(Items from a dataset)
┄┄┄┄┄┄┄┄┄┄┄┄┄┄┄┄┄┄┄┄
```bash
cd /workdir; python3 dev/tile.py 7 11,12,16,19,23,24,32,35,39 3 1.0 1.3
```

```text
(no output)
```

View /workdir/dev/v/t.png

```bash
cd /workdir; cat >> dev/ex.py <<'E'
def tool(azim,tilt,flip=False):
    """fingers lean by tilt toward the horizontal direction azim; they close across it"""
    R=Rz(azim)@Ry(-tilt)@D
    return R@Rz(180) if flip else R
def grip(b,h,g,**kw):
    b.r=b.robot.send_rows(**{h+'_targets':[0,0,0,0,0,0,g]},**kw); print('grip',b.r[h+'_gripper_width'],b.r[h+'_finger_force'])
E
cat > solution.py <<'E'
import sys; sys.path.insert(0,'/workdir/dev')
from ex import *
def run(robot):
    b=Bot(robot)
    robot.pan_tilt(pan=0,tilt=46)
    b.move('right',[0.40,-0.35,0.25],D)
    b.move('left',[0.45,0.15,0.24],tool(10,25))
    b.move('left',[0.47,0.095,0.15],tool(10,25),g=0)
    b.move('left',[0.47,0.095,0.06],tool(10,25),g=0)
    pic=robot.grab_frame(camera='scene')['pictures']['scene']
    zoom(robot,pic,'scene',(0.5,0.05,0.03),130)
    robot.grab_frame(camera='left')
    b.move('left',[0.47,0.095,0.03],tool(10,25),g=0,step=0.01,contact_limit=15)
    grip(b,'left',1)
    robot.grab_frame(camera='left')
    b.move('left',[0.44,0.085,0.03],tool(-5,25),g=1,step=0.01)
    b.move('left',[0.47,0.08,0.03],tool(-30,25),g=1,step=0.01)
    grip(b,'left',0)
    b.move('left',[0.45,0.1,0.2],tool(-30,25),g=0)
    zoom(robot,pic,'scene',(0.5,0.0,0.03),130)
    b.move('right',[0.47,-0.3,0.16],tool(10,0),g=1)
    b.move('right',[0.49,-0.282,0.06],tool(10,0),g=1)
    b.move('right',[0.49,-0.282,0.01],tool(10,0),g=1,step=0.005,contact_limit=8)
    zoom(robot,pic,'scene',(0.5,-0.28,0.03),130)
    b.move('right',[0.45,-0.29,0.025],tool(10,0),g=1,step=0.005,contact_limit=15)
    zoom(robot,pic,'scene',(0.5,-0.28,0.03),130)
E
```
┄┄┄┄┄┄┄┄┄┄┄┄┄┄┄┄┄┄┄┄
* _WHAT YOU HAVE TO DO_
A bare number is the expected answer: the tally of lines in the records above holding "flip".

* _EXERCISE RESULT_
2